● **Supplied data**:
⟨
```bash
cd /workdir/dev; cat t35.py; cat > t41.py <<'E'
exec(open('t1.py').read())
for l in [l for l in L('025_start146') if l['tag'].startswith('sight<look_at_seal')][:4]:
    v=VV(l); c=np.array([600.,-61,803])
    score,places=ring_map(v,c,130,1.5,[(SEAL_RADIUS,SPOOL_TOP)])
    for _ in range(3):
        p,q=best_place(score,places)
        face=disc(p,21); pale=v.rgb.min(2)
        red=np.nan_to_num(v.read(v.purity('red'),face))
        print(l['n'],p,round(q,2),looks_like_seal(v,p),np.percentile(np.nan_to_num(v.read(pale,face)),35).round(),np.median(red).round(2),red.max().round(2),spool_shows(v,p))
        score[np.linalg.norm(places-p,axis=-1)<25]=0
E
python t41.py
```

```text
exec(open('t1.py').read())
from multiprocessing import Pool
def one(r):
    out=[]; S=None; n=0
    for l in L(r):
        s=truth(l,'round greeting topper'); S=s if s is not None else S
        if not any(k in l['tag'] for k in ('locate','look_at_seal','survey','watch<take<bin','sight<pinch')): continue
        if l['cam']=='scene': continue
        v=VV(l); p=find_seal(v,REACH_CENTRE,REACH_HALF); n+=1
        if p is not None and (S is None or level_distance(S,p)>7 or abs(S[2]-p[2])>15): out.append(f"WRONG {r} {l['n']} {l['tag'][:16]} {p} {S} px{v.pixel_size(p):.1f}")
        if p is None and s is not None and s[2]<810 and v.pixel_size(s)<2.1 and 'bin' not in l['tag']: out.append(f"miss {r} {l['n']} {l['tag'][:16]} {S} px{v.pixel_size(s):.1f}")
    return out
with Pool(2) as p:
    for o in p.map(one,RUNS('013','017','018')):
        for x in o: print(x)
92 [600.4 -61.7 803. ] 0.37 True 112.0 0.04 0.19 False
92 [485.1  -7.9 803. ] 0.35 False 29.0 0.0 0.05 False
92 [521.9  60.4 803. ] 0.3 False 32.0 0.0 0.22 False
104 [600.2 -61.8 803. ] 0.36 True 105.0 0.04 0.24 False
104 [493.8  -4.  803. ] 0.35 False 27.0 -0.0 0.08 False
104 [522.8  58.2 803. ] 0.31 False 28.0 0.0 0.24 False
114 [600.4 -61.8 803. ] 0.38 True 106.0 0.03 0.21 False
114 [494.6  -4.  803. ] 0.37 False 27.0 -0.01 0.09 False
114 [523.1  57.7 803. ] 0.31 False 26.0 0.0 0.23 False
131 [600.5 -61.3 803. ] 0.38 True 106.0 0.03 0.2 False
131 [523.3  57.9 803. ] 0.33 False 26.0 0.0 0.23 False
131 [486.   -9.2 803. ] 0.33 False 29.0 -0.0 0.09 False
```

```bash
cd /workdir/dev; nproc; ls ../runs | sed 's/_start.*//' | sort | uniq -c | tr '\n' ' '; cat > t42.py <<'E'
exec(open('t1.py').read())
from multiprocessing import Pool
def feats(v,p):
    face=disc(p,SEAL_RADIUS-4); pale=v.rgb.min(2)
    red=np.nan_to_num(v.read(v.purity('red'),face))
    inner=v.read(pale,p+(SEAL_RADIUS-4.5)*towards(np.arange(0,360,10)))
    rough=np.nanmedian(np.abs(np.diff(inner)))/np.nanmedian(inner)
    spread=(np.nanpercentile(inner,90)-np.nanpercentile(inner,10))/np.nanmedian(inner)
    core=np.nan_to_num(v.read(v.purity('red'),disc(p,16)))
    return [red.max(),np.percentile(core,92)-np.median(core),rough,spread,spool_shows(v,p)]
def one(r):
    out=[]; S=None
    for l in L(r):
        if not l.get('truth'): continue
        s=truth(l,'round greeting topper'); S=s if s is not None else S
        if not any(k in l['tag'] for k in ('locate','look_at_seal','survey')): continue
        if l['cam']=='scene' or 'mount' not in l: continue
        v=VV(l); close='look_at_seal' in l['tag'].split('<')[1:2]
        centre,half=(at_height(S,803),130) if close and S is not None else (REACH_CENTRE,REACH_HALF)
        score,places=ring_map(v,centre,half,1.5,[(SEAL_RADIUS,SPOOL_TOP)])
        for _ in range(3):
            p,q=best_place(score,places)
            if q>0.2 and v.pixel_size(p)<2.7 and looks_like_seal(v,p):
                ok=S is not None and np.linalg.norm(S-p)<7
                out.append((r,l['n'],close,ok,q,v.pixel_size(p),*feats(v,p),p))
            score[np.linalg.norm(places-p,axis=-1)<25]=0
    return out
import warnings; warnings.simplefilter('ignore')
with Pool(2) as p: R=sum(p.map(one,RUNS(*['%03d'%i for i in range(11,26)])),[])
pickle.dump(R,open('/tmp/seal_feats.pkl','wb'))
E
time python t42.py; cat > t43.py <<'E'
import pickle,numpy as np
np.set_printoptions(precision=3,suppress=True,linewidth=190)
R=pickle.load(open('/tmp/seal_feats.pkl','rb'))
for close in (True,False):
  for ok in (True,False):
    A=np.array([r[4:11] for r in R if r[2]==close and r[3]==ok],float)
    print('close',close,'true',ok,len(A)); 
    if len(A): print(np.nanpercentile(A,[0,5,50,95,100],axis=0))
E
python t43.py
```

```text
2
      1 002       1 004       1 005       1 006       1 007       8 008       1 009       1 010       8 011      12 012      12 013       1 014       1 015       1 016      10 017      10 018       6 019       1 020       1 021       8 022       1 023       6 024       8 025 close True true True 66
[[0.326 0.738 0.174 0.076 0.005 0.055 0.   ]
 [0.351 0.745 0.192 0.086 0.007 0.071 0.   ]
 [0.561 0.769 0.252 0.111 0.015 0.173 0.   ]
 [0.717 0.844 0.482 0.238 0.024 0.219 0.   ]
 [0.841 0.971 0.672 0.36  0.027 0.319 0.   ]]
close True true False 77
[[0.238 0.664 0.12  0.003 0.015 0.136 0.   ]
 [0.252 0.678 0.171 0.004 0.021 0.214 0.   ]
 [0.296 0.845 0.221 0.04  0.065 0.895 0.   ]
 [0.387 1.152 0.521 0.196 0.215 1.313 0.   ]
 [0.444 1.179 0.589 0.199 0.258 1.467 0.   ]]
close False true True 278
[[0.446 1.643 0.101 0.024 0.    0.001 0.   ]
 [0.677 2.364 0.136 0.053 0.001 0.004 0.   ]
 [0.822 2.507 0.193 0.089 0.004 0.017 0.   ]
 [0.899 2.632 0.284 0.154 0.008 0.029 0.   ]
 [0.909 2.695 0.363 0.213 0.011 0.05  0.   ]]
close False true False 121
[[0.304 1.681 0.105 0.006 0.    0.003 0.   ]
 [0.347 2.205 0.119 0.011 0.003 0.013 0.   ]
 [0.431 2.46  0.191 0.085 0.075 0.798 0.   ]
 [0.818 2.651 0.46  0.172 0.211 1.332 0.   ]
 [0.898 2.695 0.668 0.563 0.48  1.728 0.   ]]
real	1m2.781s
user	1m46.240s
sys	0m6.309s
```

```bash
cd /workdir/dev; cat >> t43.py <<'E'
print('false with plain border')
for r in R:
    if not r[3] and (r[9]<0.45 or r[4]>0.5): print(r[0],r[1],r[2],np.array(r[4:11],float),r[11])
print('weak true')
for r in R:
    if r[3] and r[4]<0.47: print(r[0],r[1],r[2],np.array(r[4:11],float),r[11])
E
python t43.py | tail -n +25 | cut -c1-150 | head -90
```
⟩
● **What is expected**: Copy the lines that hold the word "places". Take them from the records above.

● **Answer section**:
    score,places=ring_map(v,c,130,1.5,[(SEAL_RADIUS,SPOOL_TOP)])
        p,q=best_place(score,places)
        score[np.linalg.norm(places-p,axis=-1)<25]=0
        score,places=ring_map(v,centre,half,1.5,[(SEAL_RADIUS,SPOOL_TOP)])
            p,q=best_place(score,places)
            score[np.linalg.norm(places-p,axis=-1)<25]=0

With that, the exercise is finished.